Jumat 17 Feb 2017 16:40 WIB

Pertemuan Rasulullah dengan Rahib Bahirah di Suriah

Burung merpati terbang di Alun-Alun Marjeh di Damaskus, Suriah, Sabtu, 27 Februari 2016.
Foto: AP Photo/Hassan Ammar
Burung merpati terbang di Alun-Alun Marjeh di Damaskus, Suriah, Sabtu, 27 Februari 2016.

REPUBLIKA.CO.ID, JAKARTA -- Seolah tak berujung, begitulah konflik di Suriah berlangsung. Perseteruan meluas dengan melibatkan berbagai negara dan kepentingan. Dampaknya jelas, korban jiwa berjatuhan. Belum lagi, urusan pengungsi.

Jika ditelusuri jejak masa lalu, Suriah menjadi negara penting dalam perkembangan Islam. Suriah merupakan negeri pertama yang dibuka kaum Muslimin. Juga, menjadi  negeri pertama yang menerima Islam di luar Haramain Saudi.

Selain itu, Suriah menjadi pusat pemerintahan Islam setelah Madinah. Suriah dikenal pula sebagai sang juru damai.

Pembukaan Islam di Suriah terjadi di sekitar 630-an Masehi. Namun sebenarnya, Rasulullah sudah beberapa kali berkunjung ke Suriah, bahkan sebelum diangkat Allah sebagai seorang Rasul. Suriah merupakan negeri perdagangan yang acap kali dikunjungi para pedagang Arab, termasuk Rasulullah.

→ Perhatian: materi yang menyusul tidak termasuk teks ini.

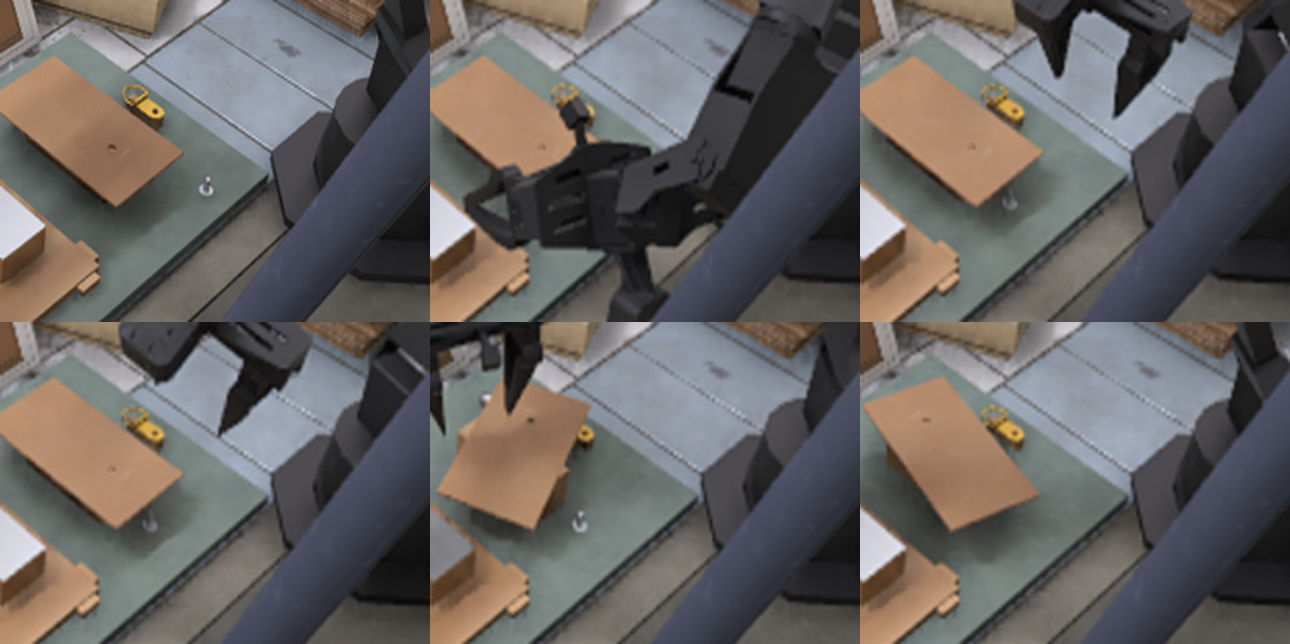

Syam atau Bilad As-Syam, demikian nama negeri yang ramai menjadi perdagangan Arab tersebut. Suriah merupakan satu bagian dari Negeri Syam, selain Lebanon, Palestina, dan Yordania.

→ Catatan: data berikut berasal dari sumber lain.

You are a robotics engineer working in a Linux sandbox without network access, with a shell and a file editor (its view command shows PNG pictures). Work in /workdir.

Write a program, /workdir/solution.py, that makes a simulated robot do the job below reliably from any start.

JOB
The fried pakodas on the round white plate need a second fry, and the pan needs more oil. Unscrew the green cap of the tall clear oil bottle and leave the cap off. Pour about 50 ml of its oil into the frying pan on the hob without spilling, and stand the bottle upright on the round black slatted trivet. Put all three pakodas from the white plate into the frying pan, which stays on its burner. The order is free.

Nama Syam sendiri disebut-sebut mengacu pada salah satu nama putra Nuh yang selamat dari musibah banjir, Sam. Banyak nabi lahir di negeri ini. Dari Syam pula lahir bangsa Semit yang melahirkan agama Ibrahimiyyah, yakni Yahudi, Nasrani, dan Islam. Tak seperti negeri Arab lain yang dikelilingi gurun pasir, tanah Syam jauh lebih subur dan banyak meninggalkan peradaban manusia.

Kontak pertama nabi dengan Syam terjadi saat Rasulullah masih berusia remaja. Shafiyyur-Rahman Al-Mubarakfurry dalam Sirah Nabawiyyah menyebutkan, saat itu usia Nabi baru sekitar 12 tahun.  Dia turut serta dalam perjalanan dagang pamannya, Abu Thalib.

Pada perjalanan inilah terjadi sebuah pertemuan Nabi dengan rahib Nasrani yang mengenalinya sebagai bakal utusan Allah terakhir. Kisah pertemuan tersebut sangat terkenal, mengingat inilah kali pertama orang lain melihat sisi kenabian Muhammad meski dia baru diutus hampir 30 tahun setelahnya.

Pertemuan dengan pembesar Nasrani, Bahirah Ar-Rahib, terjadi ketika kafilah dagang Abu Thalib tiba di dekat Kota Bushra, pinggiran Syam. Bahirah menyusup di antara kerumunan pedagang, kemudian memegang tangan Nabi.

“Anak ini adalah pemimpin semesta alam. Anak ini adalah utusan Rabb semesta alam. Ia diutus oleh Allah sebagai rahmat bagi seluruh alam,” ujarnya.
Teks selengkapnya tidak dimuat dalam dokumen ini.